We store counts of prefix sums in a HashMap:
- Start with map
{0:1}meaning before traversal sum = 0 occurred once - At each node:
- Update running sum
- Check how many times
(runningSum - target)appeared - Add that to result count
- Recurse left and right
- Decrement running sum count when backtracking
Why this works:
- It counts all valid start points automatically
- No need to restart at every node
- Works in O(n) time
Step-by-Step Algorithm (Prefix Sum Method)
- Create a global counter
- Create a HashMap storing
{prefixSum : frequency} - Initialize map with
{0 : 1} - Perform DFS:
- Add current node value to runningSum
- Compute
runningSum - target - Add frequency of that value to result
- Increment frequency of runningSum in map
- Recurse to left and right
- Decrement frequency when backtracking
- Return result
Java Implementation (Optimal)
class Solution {
public int pathSum(TreeNode root, int targetSum) {
Map<Long, Integer> prefixCount = new HashMap<>();
prefixCount.put(0L, 1);
return dfs(root, 0L, targetSum, prefixCount);
}
private int dfs(TreeNode node, long runningSum, int targetSum, Map<Long, Integer> prefixCount) {
if (node == null) return 0;
runningSum += node.val;
int count = prefixCount.getOrDefault(runningSum - targetSum, 0);
prefixCount.put(runningSum, prefixCount.getOrDefault(runningSum, 0) + 1);
count += dfs(node.left, runningSum, targetSum, prefixCount);
count += dfs(node.right, runningSum, targetSum, prefixCount);
prefixCount.put(runningSum, prefixCount.get(runningSum) - 1);
return count;
}
}
Dry Run Example
Tree:
10
/ \
5 -3
/ \ \
3 2 11
/ \ \
3 -2 1
TargetSum = 8
prefixCount starts as:
{0:1}
runningSum = 0
Visit 10
runningSum = 10
10 – 8 = 2 → not in map
prefixCount = {0:1, 10:1}
Visit 5
runningSum = 15
15 – 8 = 7 → not in map
prefixCount = {0:1, 10:1, 15:1}
Visit 3
runningSum = 18
18 – 8 = 10 → prefixCount[10] = 1
count = 1 (path found: 5 → 3)
prefixCount = {0:1, 10:1, 15:1, 18:1}
Visit 3
runningSum = 21
21 – 8 = 13 → none
prefixCount = {0:1,10:1,15:1,18:1,21:1}
Backtrack…
Visit -2
runningSum = 16
16 – 8 = 8 → none
prefixCount updated accordingly
Backtrack…
Visit 2
runningSum = 17
17 – 8 = 9 → none
prefixCount updated
Visit 1
runningSum = 18
18 – 8 = 10 → found another path (5 → 2 → 1)
Backtrack…
Visit -3
runningSum = 7
7 – 8 = -1 → none
Visit 11
runningSum = 18
18 – 8 = 10 → another match ( -3 → 11 )
Total paths found = 3
Time and Space Complexity
Time Complexity
O(n)
Reason:
- Each node visited once
- HashMap operations are constant time
Space Complexity
O(h) average, O(n) worst case
h = tree height
Due to recursion and HashMap storage of prefix sums
Common Mistakes and How to Avoid Them
Mistake 1: Only counting root-to-leaf paths
This problem allows paths starting anywhere.

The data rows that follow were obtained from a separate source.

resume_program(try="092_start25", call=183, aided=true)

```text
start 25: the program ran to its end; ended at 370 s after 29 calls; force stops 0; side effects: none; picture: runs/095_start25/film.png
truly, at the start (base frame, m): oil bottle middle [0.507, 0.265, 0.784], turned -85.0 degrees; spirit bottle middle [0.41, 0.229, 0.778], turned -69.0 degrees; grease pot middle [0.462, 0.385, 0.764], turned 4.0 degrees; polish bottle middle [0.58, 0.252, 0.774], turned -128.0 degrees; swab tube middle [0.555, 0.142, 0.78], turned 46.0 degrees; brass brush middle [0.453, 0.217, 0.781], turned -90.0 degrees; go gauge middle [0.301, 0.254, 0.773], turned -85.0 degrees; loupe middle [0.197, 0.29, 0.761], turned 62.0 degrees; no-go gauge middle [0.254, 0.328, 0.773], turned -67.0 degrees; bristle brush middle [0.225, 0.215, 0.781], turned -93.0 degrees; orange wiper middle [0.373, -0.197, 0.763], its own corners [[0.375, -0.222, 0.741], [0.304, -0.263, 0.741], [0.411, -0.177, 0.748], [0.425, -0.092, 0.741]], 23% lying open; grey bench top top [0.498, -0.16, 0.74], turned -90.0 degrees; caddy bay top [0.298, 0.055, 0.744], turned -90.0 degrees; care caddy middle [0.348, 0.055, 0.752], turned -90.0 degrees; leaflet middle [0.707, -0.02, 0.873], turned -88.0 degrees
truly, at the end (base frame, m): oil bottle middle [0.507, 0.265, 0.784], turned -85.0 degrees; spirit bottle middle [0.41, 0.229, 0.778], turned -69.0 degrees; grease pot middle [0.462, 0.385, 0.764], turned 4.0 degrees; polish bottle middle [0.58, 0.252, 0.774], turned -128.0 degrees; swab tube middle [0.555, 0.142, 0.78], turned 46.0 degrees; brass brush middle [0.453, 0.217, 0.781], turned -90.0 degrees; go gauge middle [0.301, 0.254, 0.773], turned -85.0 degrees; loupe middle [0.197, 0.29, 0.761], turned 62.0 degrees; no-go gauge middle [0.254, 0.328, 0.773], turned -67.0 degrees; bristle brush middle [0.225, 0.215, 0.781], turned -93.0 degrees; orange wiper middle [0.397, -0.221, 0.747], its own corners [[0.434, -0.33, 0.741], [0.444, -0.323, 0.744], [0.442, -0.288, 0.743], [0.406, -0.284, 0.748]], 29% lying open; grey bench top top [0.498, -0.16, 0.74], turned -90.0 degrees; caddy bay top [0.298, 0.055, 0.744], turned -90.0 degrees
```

Mistake 2: Forgetting to backtrack prefix sum count
Backtracking is necessary to isolate path scopes.
Mistake 3: Using int instead of long for running sums
Sums may overflow.
Mistake 4: Restarting DFS from every node
Leads to O(n²), too slow for large trees.
Mistake 5: Confusing with Path Sum II
Path Sum II requires listing root-to-leaf paths — this problem does not.